Emotions were already running high before 40 Days kicked off in September. The release of the Center for Medical Progress’s highly edited Planned Parenthood videos inflamed local protesters, even though there is no Planned Parenthood here in Hidalgo County and Whole Woman’s Health is not affiliated with the organization. Despite this, in August, one hundred protesters descended upon Whole Woman’s Health here to take part in the first “national day of protest” against Planned Parenthood.

After that, protesters became increasingly aggressive, blocking off the front and back entrances to the clinic. When the clinic’s parking lot was full and patients had to use public parking, they were trailed by protesters recording their every move on phones and camcorders. One protester went so far as to shove her phone under a patient’s umbrella to get a close-up photo.

Now, the protesters appear like clockwork.

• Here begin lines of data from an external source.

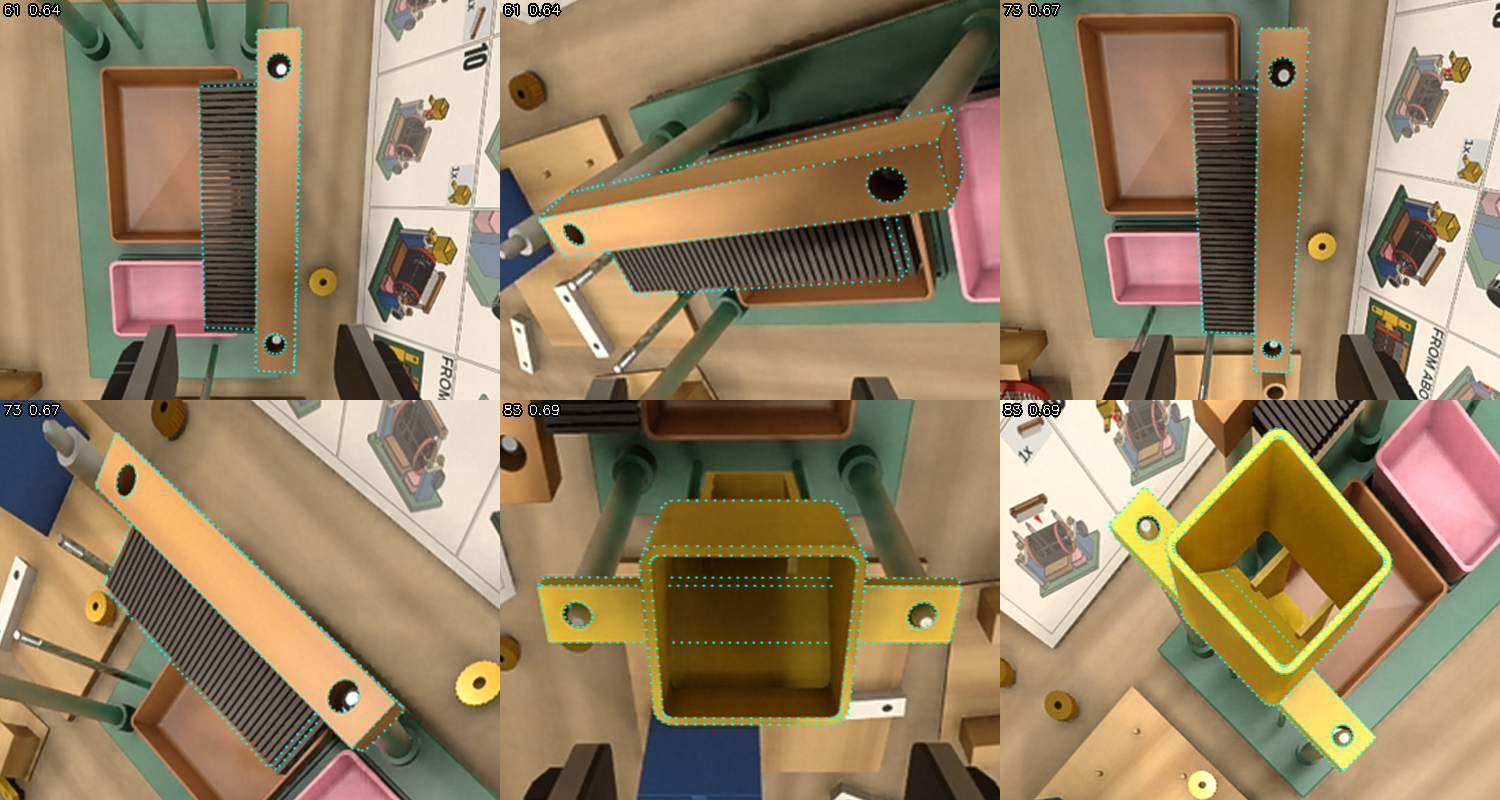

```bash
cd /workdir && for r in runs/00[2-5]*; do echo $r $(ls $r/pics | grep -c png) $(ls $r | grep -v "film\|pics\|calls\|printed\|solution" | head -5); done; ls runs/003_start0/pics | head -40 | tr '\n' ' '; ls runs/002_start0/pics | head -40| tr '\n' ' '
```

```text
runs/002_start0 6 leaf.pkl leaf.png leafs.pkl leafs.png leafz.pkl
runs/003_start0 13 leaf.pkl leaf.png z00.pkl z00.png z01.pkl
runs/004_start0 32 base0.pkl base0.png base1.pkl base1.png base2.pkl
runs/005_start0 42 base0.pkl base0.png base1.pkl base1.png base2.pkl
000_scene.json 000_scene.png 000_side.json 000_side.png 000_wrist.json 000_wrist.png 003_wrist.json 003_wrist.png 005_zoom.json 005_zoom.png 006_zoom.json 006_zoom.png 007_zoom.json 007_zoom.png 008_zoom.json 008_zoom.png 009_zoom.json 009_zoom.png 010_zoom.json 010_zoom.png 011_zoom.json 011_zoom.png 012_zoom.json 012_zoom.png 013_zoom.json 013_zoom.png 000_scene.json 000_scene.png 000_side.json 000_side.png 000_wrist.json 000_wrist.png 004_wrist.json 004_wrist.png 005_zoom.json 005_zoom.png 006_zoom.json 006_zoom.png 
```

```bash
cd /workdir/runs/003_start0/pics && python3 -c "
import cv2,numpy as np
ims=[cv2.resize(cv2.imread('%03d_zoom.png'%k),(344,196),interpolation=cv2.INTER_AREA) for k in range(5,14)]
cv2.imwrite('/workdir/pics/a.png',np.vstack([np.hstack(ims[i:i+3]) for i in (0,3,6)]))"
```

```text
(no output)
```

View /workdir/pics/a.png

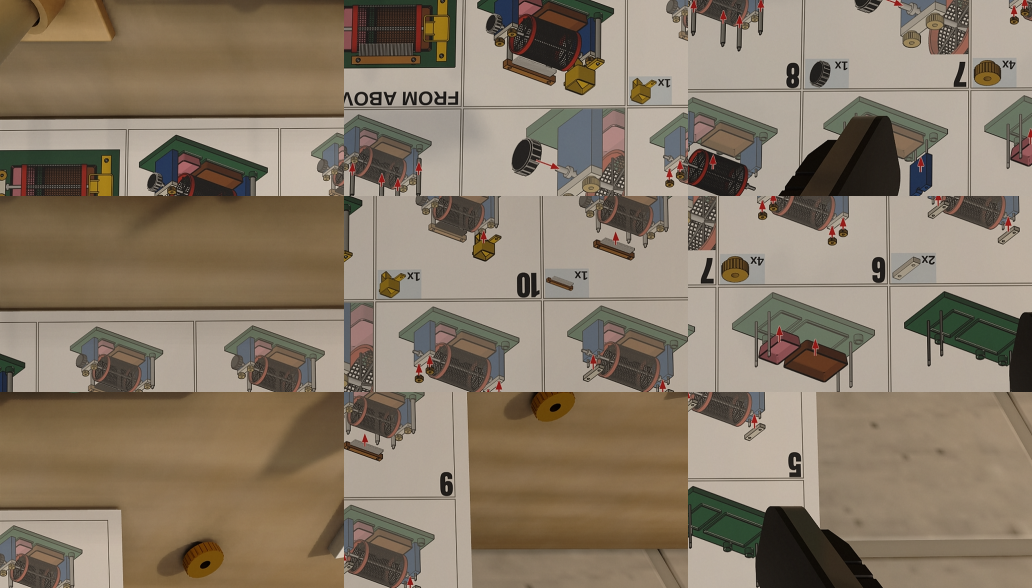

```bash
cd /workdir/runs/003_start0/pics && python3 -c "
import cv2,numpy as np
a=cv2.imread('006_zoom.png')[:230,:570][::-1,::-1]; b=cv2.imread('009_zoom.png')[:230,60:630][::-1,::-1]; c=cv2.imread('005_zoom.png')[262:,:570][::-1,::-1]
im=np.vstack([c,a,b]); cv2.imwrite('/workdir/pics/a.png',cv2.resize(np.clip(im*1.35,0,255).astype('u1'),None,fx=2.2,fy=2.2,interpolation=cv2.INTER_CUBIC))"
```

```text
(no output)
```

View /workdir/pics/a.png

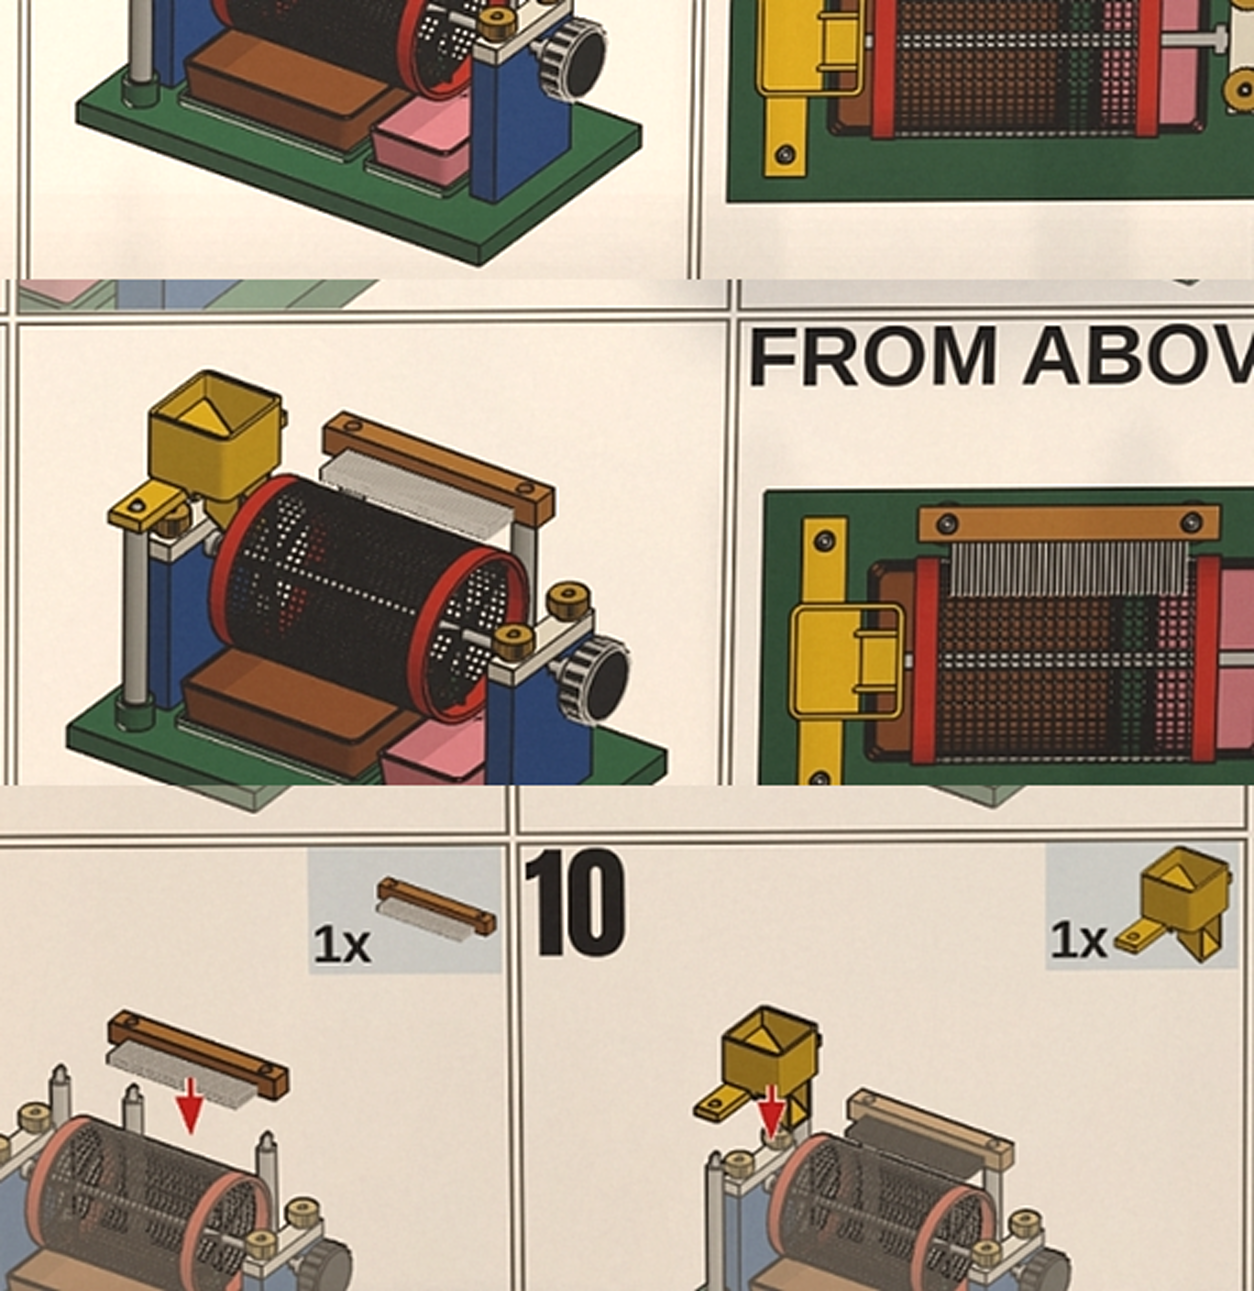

There’s the group of older women who parade around the clinic in the early morning hours, solemnly praying the rosary and sprinkling holy water around the perimeter. By 8:00 a.m., a group of a dozen or so men from the Knights of San Miguel usually gather in prayer around a table display and try to shove fetus dolls, rosaries and anti-abortion brochures into the open windows of any car that passes by, whether those cars are headed to Whole Woman’s Health or not. Some church groups bring megaphones.

I will gladly put up with all of it if my presence as an escort helps even one patient feel safer, and I know it does.

Being a clinic escort can be stressful, and I always have my phone in hand to snap pictures in case anything happens, but I mostly try not to engage with the protesters. However, escorts sometimes can’t help but laugh; an old man once stood at the street corner and proclaimed to anyone who listened that we escorts were there for profit — to the tune of earning 50 cents an hour.

To lighten the mood, we usually have upbeat music playing, which gives us something to listen to besides the droning of prayer and threats of eternal damnation. According to one persistent protester, we’re going to be escorted to hell by the angels of all the babies we’ve helped kill.

I will gladly put up with all of it if my presence as an escort helps even one patient feel safer, and I know it does.

On Halloween, 40 Days for Life came to an end, but already the protesters have gotten bolder about trespassing and blocking the sidewalk. The supposedly peaceful campaign inspired much more than just prayers and fasting — it’s become an excuse to shame and harass patients. I don’t know if this will be the new normal at Whole Woman’s McAllen, but I’ll be here no matter what, wearing my hot pink vest and amassing an ever-growing collection of anti-abortion paraphernalia.